Today is May Day, or International Worker’s Day: a day to celebrate the long, hard struggle of workers for freedom, self-determination, and a better life. The day originated during the heady days of the Eight Hour Day campaign in the late 19th century, a campaign led not by bureaucratic union bosses, much less by Marxist thugs, but by ordinary workers agitating and organizing amongst themselves. Most of them were anarchists, and their struggle was as much against State power as it was against the bosses (part of the reason for May Day commemorations, mind you, is to remember the Haymarket martyrs, anarchists murdered by the state of Illinois).

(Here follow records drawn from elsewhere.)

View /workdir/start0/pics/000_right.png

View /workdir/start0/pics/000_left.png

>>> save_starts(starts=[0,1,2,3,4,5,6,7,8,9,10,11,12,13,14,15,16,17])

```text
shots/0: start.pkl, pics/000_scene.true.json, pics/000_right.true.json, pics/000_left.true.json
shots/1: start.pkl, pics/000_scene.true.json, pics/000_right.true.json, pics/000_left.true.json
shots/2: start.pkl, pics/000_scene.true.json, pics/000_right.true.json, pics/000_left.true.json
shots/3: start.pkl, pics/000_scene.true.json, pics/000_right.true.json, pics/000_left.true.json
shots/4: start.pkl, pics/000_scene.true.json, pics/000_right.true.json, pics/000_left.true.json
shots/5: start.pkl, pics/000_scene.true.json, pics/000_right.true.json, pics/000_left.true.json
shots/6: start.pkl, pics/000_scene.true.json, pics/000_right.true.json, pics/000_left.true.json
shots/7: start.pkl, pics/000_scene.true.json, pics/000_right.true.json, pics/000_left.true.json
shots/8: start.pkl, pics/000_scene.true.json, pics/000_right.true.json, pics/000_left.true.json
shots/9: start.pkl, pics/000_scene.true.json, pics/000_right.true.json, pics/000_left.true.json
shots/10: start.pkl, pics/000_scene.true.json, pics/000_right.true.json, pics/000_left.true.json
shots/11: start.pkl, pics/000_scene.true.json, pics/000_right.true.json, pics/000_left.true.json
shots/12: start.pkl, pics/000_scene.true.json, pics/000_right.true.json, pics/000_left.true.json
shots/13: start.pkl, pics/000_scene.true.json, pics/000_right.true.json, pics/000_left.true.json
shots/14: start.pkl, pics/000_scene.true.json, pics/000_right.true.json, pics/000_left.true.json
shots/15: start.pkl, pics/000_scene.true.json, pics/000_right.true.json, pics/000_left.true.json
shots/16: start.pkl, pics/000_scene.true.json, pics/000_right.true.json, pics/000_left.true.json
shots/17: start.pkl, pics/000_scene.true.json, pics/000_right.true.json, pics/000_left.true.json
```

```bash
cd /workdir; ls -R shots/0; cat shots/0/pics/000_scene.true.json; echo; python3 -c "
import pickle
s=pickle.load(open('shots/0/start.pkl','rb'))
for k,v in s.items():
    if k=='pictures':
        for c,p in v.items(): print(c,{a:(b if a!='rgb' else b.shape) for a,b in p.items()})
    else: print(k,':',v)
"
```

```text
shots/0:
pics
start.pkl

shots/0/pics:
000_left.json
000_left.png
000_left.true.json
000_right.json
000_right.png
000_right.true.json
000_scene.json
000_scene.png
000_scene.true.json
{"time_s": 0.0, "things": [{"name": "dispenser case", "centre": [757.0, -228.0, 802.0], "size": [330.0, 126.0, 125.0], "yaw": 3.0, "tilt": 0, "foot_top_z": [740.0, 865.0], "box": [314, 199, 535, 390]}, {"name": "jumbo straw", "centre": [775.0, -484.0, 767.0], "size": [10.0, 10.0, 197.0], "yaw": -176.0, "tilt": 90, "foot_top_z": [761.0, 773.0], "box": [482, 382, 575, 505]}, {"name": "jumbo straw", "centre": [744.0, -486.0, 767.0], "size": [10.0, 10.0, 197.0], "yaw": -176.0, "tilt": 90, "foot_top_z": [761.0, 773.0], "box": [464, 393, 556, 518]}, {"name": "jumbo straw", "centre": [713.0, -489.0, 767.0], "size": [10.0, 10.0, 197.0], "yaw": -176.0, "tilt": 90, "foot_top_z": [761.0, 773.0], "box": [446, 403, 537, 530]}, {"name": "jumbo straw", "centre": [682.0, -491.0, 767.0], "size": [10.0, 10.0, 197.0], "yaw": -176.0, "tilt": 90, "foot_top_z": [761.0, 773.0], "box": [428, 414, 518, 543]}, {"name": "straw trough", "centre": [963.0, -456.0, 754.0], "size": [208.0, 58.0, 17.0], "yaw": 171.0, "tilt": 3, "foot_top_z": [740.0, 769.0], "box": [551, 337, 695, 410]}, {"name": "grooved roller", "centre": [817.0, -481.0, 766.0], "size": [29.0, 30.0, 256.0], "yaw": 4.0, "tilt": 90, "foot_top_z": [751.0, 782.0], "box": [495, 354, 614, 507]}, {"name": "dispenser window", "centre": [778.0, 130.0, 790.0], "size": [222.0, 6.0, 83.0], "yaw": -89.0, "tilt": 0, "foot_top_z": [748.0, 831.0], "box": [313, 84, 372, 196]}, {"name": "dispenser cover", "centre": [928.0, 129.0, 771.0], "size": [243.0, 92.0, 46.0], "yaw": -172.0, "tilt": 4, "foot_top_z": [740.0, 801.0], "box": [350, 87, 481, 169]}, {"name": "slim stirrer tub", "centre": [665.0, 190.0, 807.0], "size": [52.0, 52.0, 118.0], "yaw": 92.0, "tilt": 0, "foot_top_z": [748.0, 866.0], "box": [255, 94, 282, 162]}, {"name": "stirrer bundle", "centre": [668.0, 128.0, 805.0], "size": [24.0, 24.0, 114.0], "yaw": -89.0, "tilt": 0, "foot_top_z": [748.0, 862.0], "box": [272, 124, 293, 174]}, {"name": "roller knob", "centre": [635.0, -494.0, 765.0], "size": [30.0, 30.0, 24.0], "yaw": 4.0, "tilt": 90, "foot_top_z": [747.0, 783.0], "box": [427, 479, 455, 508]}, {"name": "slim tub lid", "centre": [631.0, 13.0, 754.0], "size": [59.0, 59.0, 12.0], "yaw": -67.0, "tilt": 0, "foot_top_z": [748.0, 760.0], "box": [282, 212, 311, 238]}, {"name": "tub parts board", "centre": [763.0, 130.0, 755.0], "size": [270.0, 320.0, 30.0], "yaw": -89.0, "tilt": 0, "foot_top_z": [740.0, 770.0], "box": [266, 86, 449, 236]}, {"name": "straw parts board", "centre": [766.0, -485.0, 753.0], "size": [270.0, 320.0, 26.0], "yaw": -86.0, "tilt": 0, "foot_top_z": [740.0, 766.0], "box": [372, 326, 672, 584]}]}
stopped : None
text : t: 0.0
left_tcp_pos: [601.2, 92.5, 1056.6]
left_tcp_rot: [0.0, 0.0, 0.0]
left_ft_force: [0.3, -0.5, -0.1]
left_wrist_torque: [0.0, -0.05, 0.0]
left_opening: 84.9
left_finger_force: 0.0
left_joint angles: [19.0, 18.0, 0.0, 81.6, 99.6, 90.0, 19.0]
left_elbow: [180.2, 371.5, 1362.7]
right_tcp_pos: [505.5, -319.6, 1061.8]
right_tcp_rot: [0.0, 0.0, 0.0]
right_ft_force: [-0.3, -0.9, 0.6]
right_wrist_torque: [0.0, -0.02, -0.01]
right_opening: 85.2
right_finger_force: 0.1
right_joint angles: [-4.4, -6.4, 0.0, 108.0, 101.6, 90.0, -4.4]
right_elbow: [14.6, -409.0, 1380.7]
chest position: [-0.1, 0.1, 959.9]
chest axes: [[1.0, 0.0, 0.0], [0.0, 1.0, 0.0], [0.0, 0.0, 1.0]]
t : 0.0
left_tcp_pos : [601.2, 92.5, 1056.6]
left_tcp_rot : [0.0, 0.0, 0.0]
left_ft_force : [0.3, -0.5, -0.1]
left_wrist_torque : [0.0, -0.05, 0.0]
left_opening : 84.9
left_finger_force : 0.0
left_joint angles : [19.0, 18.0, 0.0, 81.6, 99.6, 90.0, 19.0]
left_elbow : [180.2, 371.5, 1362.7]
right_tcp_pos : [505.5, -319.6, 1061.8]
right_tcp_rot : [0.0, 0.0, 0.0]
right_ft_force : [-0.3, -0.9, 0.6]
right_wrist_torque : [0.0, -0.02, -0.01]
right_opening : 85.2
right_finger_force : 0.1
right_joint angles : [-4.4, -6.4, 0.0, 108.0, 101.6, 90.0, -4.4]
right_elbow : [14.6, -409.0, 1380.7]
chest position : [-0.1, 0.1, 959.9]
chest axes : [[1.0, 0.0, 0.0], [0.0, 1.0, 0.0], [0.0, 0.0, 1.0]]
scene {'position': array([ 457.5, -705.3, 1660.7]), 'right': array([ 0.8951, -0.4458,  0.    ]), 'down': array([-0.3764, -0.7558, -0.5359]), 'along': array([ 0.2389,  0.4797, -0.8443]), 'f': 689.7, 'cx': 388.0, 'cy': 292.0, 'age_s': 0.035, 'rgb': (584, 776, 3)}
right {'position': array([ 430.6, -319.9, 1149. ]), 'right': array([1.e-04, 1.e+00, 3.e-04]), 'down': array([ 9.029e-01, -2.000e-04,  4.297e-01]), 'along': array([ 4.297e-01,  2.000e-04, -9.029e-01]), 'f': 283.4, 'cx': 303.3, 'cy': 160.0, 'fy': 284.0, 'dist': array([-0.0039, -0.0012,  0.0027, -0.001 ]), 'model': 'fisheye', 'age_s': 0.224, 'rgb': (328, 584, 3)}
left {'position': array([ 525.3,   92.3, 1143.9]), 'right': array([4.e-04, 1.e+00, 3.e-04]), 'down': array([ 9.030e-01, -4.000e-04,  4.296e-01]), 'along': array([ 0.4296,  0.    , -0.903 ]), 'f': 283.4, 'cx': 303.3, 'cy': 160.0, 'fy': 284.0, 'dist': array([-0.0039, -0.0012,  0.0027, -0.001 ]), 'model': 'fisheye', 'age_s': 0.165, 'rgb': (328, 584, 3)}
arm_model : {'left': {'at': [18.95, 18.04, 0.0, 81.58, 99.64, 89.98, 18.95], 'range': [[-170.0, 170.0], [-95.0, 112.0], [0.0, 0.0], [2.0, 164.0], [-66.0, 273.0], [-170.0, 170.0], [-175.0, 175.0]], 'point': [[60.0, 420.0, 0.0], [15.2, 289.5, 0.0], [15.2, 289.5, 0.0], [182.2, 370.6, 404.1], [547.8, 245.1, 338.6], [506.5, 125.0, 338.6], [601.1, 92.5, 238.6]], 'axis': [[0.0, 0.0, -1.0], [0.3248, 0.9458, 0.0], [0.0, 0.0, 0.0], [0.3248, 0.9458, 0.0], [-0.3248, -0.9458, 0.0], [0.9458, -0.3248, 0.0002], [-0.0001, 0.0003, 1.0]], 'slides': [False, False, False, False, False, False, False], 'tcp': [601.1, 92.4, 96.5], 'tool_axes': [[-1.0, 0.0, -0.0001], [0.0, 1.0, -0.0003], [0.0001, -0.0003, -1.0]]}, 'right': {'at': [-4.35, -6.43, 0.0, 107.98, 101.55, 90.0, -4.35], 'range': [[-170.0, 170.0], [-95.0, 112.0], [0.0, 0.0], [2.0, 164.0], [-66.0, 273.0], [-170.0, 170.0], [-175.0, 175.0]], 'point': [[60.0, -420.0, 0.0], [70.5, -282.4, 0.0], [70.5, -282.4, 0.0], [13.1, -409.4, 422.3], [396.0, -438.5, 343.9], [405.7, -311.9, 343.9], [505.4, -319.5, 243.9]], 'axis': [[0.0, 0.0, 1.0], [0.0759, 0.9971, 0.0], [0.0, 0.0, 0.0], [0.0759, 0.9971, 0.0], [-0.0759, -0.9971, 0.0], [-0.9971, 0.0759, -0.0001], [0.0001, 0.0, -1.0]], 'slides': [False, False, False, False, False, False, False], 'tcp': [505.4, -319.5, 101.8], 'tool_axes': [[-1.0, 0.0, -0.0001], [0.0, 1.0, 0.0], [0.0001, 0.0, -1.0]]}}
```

One of the (many) crimes of the state socialists in the 20th century was their wholesale theft of May Day; what had been and properly remains a day for celebrating the free actions of ordinary workers became, in the bloody talons of the so-called
workers’ states, a day for celebrating
socialist God-Kings and hideous parades of military power. The folks over at Catallarchy have gone so far as to name May Day a Day of Remembrance for the victims of state Communism. What they are doing is important. The Moloch of Marxist-Leninism consumed more victims than any other power that the world has known in history—through mass executions, through unbelievable mass starvation, through pestilence, through death camps, through war. History is important and memory is political; the stories are harrowing but they need to be told. But I do not think that May Day is the day for the solemn observations. I think that this gives the butchers too much credit. Marxist-Leninism stole May Day from anarchists, from workers, like it stole everything else it ever gained in the 20th century. It did its best to silence its victims, like it did to silence all its other victims, with a bullet to the head and piles of pirated loot to parties and unions that would toe the Bolshevik line. I will not give up May Day to them any more than I will give Juneteenth up to William Tecumseh Sherman or give Easter up to the Holy Inquisition. (If you’re looking for a day of remembrance, I’d suggest the 6th of March, the day that the Kronstadt massacre began.) But today is the International Workers’ Day, not the State’s day—meaning neither the bureaucratic-managerial state so beloved of the conservative AFL-line unions, nor the blood-soaked
workers’ states (a contradiction in terms). As I said last year:
May Day is a celebration of the original conception of the labor movement, as expressed by anarchist organizers such as Albert Parsons, Lucy Parsons, Benjamin Tucker, and others: a movement for workers to come into their own, by banding together, supporting one another, and taking direct action in the form of boycotts, work stoppages, general strikes, and the creation of workers’ spaces such as local co-operatives and union hiring halls. The spirit was best expressed by John Brill’s famous exhortation toDump the bosses off your back—by which he did not mean to go to a government mediator and get them to make the boss sit down with you and work out a slightly more beneficial arrangement.Dump the bosses off your back!meant: organize and create local institutions that let you bypass the bosses. Negotiate with them if it’ll do some good; ignore them if it won’t. The signal achievements of the labor movement in the late 19th and early 20th century were achievements in this spirit: the campaigns that won the 8 hour day and the weekend off in many workplaces, for example, emerged from a unilateral work stoppage by rank-and-file workers, declared by the Federation of Organized Trades and Labor Unions, and organized especially by the explicitly anarchist International Working People’s Association, after legislative efforts by the National Labor Union and the Knights of Labor failed. The stagnant, or even backsliding, state of organized labor over the past half century is the direct result of government colonization and the ascendency of government-subsidized unions.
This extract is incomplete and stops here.